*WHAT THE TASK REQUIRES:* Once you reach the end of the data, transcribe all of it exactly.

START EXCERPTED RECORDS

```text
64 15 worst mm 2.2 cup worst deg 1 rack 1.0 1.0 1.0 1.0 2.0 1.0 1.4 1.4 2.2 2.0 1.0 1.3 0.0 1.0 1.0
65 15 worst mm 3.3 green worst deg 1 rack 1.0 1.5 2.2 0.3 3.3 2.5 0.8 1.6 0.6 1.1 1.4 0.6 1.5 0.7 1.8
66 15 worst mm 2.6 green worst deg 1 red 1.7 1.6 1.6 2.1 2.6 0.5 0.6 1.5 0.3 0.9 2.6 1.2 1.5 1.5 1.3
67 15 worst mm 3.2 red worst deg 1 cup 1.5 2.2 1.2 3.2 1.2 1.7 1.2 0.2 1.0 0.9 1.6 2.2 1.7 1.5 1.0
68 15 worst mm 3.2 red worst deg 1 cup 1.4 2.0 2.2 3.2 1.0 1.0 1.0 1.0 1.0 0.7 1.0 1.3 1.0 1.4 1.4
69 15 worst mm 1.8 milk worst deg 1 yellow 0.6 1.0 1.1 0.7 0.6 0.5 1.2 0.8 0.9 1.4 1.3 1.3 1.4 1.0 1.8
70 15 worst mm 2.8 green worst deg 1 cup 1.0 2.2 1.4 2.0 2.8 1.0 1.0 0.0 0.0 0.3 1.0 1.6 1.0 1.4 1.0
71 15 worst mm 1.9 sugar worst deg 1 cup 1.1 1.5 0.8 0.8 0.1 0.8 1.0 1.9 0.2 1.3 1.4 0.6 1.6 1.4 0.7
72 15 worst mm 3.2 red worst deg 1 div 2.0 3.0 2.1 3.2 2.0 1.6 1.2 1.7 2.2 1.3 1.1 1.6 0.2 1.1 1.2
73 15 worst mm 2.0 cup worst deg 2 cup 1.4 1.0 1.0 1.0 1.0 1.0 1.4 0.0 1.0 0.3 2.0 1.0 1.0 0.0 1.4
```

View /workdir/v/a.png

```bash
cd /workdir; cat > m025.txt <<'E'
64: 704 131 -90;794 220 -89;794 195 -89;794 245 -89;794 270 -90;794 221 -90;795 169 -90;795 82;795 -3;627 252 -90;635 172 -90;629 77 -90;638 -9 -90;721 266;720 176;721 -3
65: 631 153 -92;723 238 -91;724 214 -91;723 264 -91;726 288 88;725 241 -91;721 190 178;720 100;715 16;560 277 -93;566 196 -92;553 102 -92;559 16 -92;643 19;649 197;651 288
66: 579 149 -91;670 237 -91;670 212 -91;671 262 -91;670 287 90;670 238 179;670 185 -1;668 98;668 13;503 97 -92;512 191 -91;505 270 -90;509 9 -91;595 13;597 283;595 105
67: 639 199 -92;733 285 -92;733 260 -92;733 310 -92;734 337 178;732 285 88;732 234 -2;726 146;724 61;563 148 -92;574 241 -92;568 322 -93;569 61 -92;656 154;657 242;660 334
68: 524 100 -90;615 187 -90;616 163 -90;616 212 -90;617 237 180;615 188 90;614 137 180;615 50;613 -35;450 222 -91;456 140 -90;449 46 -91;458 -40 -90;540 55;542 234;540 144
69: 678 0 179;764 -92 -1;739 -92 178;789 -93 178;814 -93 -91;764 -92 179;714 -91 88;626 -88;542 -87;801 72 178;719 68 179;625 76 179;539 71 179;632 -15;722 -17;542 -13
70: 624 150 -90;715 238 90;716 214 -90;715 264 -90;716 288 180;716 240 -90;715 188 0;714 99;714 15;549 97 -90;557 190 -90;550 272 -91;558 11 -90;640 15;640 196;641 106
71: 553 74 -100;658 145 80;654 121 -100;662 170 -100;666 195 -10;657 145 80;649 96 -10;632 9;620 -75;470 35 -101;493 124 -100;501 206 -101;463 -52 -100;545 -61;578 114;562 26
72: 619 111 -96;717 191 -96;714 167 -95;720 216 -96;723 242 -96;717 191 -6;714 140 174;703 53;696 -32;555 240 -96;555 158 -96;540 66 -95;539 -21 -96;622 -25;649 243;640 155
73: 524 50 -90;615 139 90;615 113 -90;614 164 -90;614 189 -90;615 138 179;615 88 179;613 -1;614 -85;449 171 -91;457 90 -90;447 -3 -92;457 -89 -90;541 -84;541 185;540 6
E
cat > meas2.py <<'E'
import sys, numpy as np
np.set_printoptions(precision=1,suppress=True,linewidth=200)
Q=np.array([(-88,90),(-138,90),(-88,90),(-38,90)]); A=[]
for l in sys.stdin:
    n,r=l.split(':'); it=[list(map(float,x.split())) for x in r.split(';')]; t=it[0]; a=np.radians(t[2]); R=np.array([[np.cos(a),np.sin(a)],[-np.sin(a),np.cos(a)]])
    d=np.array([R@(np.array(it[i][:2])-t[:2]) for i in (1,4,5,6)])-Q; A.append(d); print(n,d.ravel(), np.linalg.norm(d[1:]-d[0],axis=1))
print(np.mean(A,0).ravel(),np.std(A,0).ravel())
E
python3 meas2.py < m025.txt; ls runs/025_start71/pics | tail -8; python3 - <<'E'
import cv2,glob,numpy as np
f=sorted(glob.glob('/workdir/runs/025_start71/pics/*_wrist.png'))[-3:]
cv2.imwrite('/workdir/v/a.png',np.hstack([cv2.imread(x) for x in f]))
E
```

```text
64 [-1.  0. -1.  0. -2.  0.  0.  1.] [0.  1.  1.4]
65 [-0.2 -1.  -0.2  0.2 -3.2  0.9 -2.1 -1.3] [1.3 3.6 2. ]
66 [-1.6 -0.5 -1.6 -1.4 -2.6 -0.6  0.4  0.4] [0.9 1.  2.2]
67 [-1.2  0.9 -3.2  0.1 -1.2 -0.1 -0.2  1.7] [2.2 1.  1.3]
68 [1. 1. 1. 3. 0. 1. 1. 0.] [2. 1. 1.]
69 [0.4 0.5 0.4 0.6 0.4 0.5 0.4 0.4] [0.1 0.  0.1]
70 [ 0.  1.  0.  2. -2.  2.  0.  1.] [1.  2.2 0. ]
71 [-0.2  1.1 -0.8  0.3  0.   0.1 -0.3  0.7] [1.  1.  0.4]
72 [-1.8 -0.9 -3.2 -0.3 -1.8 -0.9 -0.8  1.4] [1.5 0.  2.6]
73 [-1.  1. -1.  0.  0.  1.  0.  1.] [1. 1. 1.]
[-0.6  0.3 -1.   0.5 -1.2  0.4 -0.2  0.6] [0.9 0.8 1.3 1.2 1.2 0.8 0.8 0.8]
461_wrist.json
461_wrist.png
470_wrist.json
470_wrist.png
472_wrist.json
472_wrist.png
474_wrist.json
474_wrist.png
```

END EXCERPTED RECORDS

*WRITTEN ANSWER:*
```text
64 15 worst mm 2.2 cup worst deg 1 rack 1.0 1.0 1.0 1.0 2.0 1.0 1.4 1.4 2.2 2.0 1.0 1.3 0.0 1.0 1.0
65 15 worst mm 3.3 green worst deg 1 rack 1.0 1.5 2.2 0.3 3.3 2.5 0.8 1.6 0.6 1.1 1.4 0.6 1.5 0.7 1.8
66 15 worst mm 2.6 green worst deg 1 red 1.7 1.6 1.6 2.1 2.6 0.5 0.6 1.5 0.3 0.9 2.6 1.2 1.5 1.5 1.3
67 15 worst mm 3.2 red worst deg 1 cup 1.5 2.2 1.2 3.2 1.2 1.7 1.2 0.2 1.0 0.9 1.6 2.2 1.7 1.5 1.0
68 15 worst mm 3.2 red worst deg 1 cup 1.4 2.0 2.2 3.2 1.0 1.0 1.0 1.0 1.0 0.7 1.0 1.3 1.0 1.4 1.4
69 15 worst mm 1.8 milk worst deg 1 yellow 0.6 1.0 1.1 0.7 0.6 0.5 1.2 0.8 0.9 1.4 1.3 1.3 1.4 1.0 1.8
70 15 worst mm 2.8 green worst deg 1 cup 1.0 2.2 1.4 2.0 2.8 1.0 1.0 0.0 0.0 0.3 1.0 1.6 1.0 1.4 1.0
71 15 worst mm 1.9 sugar worst deg 1 cup 1.1 1.5 0.8 0.8 0.1 0.8 1.0 1.9 0.2 1.3 1.4 0.6 1.6 1.4 0.7
72 15 worst mm 3.2 red worst deg 1 div 2.0 3.0 2.1 3.2 2.0 1.6 1.2 1.7 2.2 1.3 1.1 1.6 0.2 1.1 1.2
73 15 worst mm 2.0 cup worst deg 2 cup 1.4 1.0 1.0 1.0 1.0 1.0 1.4 0.0 1.0 0.3 2.0 1.0 1.0 0.0 1.4
```

View /workdir/v/a.png

```bash
cd /workdir; cat > m025.txt <<'E'
64: 704 131 -90;794 220 -89;794 195 -89;794 245 -89;794 270 -90;794 221 -90;795 169 -90;795 82;795 -3;627 252 -90;635 172 -90;629 77 -90;638 -9 -90;721 266;720 176;721 -3
65: 631 153 -92;723 238 -91;724 214 -91;723 264 -91;726 288 88;725 241 -91;721 190 178;720 100;715 16;560 277 -93;566 196 -92;553 102 -92;559 16 -92;643 19;649 197;651 288
66: 579 149 -91;670 237 -91;670 212 -91;671 262 -91;670 287 90;670 238 179;670 185 -1;668 98;668 13;503 97 -92;512 191 -91;505 270 -90;509 9 -91;595 13;597 283;595 105
67: 639 199 -92;733 285 -92;733 260 -92;733 310 -92;734 337 178;732 285 88;732 234 -2;726 146;724 61;563 148 -92;574 241 -92;568 322 -93;569 61 -92;656 154;657 242;660 334
68: 524 100 -90;615 187 -90;616 163 -90;616 212 -90;617 237 180;615 188 90;614 137 180;615 50;613 -35;450 222 -91;456 140 -90;449 46 -91;458 -40 -90;540 55;542 234;540 144
69: 678 0 179;764 -92 -1;739 -92 178;789 -93 178;814 -93 -91;764 -92 179;714 -91 88;626 -88;542 -87;801 72 178;719 68 179;625 76 179;539 71 179;632 -15;722 -17;542 -13
70: 624 150 -90;715 238 90;716 214 -90;715 264 -90;716 288 180;716 240 -90;715 188 0;714 99;714 15;549 97 -90;557 190 -90;550 272 -91;558 11 -90;640 15;640 196;641 106
71: 553 74 -100;658 145 80;654 121 -100;662 170 -100;666 195 -10;657 145 80;649 96 -10;632 9;620 -75;470 35 -101;493 124 -100;501 206 -101;463 -52 -100;545 -61;578 114;562 26
72: 619 111 -96;717 191 -96;714 167 -95;720 216 -96;723 242 -96;717 191 -6;714 140 174;703 53;696 -32;555 240 -96;555 158 -96;540 66 -95;539 -21 -96;622 -25;649 243;640 155
73: 524 50 -90;615 139 90;615 113 -90;614 164 -90;614 189 -90;615 138 179;615 88 179;613 -1;614 -85;449 171 -91;457 90 -90;447 -3 -92;457 -89 -90;541 -84;541 185;540 6
E
cat > meas2.py <<'E'
import sys, numpy as np
np.set_printoptions(precision=1,suppress=True,linewidth=200)
Q=np.array([(-88,90),(-138,90),(-88,90),(-38,90)]); A=[]
for l in sys.stdin:
    n,r=l.split(':'); it=[list(map(float,x.split())) for x in r.split(';')]; t=it[0]; a=np.radians(t[2]); R=np.array([[np.cos(a),np.sin(a)],[-np.sin(a),np.cos(a)]])
    d=np.array([R@(np.array(it[i][:2])-t[:2]) for i in (1,4,5,6)])-Q; A.append(d); print(n,d.ravel(), np.linalg.norm(d[1:]-d[0],axis=1))
print(np.mean(A,0).ravel(),np.std(A,0).ravel())
E
python3 meas2.py < m025.txt; ls runs/025_start71/pics | tail -8; python3 - <<'E'
import cv2,glob,numpy as np
f=sorted(glob.glob('/workdir/runs/025_start71/pics/*_wrist.png'))[-3:]
cv2.imwrite('/workdir/v/a.png',np.hstack([cv2.imread(x) for x in f]))
E
```

```text
64 [-1.  0. -1.  0. -2.  0.  0.  1.] [0.  1.  1.4]
65 [-0.2 -1.  -0.2  0.2 -3.2  0.9 -2.1 -1.3] [1.3 3.6 2. ]
66 [-1.6 -0.5 -1.6 -1.4 -2.6 -0.6  0.4  0.4] [0.9 1.  2.2]
67 [-1.2  0.9 -3.2  0.1 -1.2 -0.1 -0.2  1.7] [2.2 1.  1.3]
68 [1. 1. 1. 3. 0. 1. 1. 0.] [2. 1. 1.]
69 [0.4 0.5 0.4 0.6 0.4 0.5 0.4 0.4] [0.1 0.  0.1]
70 [ 0.  1.  0.  2. -2.  2.  0.  1.] [1.  2.2 0. ]
71 [-0.2  1.1 -0.8  0.3  0.   0.1 -0.3  0.7] [1.  1.  0.4]
72 [-1.8 -0.9 -3.2 -0.3 -1.8 -0.9 -0.8  1.4] [1.5 0.  2.6]
73 [-1.  1. -1.  0.  0.  1.  0.  1.] [1. 1. 1.]
[-0.6  0.3 -1.   0.5 -1.2  0.4 -0.2  0.6] [0.9 0.8 1.3 1.2 1.2 0.8 0.8 0.8]
461_wrist.json
461_wrist.png
470_wrist.json
470_wrist.png
472_wrist.json
472_wrist.png
474_wrist.json
474_wrist.png
```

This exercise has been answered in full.